A poster in memory of Vicha Ratanapakdee on display as members of the Thai-American community held a rally against Asian hate crimes in Thai Town in Los Angeles in April
A poster in memory of Vicha Ratanapakdee on display as members of the Thai-American community held a rally against Asian hate crimes in Thai Town in Los Angeles in April © Genaro Molina/Los Angeles Times/Getty

Checking stereotypes

That awakening can be complicated. Superable’s parents, for example, struggled to understand their daughter’s objection to positive stereotypes about hard-working and brainy Asians. “It was hard for them to take the nuance that any racialised stereotype can be harmful because it opens the door to other stereotypes,” she said.

In New York’s June Democratic primary, NY PAD saw some of its favoured candidates for city council prevail, including Julie Won, a Korean-American from Queens, and Shahana Hanif, a Bangladeshi-American from Brooklyn. They are likely to be among a record six Asian-Americans on the 51-seat council.

But NY PAD was strangely silent when it came time to endorse a candidate for mayor even though Andrew Yang, the upwardly mobile son of Taiwanese immigrants, was on the ballot.
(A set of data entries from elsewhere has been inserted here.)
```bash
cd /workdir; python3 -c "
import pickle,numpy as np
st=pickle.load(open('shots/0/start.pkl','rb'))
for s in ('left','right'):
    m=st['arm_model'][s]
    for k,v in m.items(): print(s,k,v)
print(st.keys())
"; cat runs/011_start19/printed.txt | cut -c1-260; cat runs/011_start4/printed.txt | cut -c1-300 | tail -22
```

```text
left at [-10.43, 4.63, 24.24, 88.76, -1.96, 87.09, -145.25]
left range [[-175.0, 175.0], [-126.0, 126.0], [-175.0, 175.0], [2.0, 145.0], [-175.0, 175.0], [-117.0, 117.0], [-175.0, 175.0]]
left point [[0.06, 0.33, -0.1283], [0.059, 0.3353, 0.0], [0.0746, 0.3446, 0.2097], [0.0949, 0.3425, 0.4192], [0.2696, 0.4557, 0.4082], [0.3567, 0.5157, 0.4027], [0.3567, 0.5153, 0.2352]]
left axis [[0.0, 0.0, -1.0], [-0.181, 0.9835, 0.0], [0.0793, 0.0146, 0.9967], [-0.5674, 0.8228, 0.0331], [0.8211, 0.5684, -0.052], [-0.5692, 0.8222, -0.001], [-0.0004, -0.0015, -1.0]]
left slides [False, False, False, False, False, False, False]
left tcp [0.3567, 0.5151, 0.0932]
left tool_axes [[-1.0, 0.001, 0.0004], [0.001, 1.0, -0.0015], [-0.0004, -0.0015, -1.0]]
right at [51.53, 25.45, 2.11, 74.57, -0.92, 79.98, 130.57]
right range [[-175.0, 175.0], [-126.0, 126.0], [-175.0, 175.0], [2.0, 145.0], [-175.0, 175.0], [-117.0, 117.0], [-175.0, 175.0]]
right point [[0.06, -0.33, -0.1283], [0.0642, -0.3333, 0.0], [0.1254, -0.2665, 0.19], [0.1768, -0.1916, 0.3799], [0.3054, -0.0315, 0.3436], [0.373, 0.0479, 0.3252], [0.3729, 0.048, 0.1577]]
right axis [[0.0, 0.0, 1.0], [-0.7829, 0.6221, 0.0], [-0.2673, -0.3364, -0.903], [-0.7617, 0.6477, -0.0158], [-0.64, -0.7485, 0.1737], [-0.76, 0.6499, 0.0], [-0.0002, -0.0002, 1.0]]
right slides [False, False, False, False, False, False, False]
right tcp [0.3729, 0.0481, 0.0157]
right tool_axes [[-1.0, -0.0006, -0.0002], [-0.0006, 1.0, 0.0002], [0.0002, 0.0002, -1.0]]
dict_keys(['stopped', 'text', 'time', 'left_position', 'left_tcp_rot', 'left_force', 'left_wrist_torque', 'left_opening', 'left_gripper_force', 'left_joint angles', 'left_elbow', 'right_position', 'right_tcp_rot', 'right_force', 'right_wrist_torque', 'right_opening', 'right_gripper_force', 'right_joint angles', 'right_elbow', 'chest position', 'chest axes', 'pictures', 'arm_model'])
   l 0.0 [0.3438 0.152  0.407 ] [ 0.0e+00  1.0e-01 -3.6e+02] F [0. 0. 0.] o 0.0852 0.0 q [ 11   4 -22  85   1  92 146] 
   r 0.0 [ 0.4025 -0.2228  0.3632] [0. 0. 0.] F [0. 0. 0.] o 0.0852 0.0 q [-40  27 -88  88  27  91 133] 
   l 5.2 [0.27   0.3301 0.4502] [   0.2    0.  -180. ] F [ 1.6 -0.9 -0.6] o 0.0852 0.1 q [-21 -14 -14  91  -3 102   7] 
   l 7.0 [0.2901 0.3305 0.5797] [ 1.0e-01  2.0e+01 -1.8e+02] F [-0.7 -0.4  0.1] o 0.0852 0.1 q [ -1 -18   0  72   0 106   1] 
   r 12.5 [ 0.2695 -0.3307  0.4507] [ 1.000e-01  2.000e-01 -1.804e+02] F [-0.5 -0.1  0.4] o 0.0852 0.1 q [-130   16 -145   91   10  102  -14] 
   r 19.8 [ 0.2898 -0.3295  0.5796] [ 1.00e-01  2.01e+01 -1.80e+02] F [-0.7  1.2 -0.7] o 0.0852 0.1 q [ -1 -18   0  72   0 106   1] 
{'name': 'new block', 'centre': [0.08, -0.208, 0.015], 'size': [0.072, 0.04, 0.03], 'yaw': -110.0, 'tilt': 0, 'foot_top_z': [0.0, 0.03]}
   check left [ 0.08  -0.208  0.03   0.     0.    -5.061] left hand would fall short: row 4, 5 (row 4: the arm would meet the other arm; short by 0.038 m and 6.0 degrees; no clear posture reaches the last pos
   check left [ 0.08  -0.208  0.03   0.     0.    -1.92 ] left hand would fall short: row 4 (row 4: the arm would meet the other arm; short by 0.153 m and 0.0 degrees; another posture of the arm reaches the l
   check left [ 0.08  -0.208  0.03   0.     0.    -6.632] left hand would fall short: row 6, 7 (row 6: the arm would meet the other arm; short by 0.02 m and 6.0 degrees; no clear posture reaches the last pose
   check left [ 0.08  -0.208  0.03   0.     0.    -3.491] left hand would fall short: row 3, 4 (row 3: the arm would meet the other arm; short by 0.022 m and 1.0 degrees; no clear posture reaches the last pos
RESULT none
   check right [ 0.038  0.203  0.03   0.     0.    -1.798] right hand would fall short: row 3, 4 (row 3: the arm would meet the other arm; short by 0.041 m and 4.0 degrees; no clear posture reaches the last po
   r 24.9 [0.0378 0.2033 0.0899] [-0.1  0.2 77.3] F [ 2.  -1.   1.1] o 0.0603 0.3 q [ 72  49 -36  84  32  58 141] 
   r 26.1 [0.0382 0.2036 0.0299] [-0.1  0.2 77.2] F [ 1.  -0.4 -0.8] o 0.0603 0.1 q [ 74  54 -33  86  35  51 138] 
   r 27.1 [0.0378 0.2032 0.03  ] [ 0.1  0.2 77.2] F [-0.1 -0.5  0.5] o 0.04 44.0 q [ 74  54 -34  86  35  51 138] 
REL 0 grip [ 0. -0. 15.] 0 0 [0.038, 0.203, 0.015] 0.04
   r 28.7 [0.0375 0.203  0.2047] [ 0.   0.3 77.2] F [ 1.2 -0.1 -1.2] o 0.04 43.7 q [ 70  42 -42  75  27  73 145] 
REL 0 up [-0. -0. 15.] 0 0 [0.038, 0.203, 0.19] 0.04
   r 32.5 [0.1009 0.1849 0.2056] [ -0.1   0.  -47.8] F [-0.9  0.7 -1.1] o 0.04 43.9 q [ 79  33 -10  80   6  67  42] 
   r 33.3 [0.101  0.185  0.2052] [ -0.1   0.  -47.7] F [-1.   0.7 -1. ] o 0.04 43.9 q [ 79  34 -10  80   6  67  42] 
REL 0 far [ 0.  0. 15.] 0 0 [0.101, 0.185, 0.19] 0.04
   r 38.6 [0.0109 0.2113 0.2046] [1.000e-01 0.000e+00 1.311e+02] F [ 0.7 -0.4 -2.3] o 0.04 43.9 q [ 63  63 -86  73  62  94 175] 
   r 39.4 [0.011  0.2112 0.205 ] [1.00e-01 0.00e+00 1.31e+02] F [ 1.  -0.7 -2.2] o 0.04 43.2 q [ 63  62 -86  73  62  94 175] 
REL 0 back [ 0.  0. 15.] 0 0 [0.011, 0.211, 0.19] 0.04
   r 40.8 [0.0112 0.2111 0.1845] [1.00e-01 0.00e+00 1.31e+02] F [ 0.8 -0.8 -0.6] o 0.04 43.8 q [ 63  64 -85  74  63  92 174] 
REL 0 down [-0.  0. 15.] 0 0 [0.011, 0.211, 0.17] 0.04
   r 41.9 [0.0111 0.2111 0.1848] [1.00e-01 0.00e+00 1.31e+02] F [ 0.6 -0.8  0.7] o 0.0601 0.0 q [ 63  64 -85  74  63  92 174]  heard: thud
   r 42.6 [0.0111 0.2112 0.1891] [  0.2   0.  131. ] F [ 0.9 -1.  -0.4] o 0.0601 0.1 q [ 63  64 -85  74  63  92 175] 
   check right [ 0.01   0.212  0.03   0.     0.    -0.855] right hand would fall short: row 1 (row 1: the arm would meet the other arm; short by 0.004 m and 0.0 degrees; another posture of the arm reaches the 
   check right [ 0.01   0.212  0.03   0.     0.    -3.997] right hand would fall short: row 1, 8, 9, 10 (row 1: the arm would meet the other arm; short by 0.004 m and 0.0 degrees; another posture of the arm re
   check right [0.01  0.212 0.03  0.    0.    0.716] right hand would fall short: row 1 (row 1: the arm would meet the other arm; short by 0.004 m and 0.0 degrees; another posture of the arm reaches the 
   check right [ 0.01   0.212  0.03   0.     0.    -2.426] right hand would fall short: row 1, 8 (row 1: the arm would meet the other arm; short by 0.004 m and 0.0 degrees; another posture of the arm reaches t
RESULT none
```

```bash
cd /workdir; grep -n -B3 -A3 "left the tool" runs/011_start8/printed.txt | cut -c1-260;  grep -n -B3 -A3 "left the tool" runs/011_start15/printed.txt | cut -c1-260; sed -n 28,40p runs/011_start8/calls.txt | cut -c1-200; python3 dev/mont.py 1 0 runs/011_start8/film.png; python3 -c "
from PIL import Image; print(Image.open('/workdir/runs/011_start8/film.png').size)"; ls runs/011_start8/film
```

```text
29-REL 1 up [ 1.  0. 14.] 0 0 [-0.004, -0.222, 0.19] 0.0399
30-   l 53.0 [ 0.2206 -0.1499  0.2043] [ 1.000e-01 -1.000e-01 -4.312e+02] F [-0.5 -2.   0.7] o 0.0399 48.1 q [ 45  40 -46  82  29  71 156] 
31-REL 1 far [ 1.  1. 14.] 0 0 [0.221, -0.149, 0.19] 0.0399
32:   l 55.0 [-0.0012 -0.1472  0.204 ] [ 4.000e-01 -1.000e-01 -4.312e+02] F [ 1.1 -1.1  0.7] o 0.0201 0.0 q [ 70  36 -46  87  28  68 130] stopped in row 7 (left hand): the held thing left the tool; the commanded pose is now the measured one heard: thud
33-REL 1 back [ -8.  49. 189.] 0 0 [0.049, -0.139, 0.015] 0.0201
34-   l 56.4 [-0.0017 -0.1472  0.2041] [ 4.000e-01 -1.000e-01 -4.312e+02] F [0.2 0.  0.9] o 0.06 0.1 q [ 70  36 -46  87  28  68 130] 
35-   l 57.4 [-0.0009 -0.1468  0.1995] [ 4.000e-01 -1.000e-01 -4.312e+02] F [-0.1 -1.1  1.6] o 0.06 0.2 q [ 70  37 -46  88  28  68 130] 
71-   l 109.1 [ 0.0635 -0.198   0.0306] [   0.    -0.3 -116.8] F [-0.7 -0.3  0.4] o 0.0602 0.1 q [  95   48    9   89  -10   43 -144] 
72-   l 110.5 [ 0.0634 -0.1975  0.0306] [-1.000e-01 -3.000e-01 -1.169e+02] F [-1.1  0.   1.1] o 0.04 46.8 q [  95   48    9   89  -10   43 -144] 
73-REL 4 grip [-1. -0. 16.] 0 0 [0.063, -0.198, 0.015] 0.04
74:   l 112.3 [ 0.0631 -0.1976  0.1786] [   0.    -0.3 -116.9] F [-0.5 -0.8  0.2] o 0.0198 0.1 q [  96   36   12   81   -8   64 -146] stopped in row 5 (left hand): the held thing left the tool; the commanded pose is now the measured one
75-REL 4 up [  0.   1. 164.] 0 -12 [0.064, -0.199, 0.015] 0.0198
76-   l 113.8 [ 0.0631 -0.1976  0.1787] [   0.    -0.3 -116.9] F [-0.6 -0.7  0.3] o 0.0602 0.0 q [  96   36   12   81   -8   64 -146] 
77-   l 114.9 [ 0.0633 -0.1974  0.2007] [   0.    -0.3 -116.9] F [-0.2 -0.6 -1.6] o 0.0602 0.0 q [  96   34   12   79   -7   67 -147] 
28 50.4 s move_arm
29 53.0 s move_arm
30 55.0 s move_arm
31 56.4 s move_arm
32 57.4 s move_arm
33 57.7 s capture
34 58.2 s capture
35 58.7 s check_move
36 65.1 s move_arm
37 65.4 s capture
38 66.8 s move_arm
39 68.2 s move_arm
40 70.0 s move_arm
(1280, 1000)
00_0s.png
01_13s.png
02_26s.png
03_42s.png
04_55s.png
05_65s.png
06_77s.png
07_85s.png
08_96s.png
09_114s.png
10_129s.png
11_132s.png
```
For months, opinion polls showed Yang leading the race, holding out the possibility he might become the first Asian-American mayor of America’s largest city. Brooklyn borough president Eric Adams won the party’s nomination for the November election.

Still, Superable and some of her progressive friends were not satisfied. In Yang’s moderate policy stances, they saw a politician they believed was still too eager to be the token Asian in a largely white fraternity. Mere representation was not enough for them.

“It’s probably been the most pivotal year of my life,” she explains. “It’s when I found my voice.”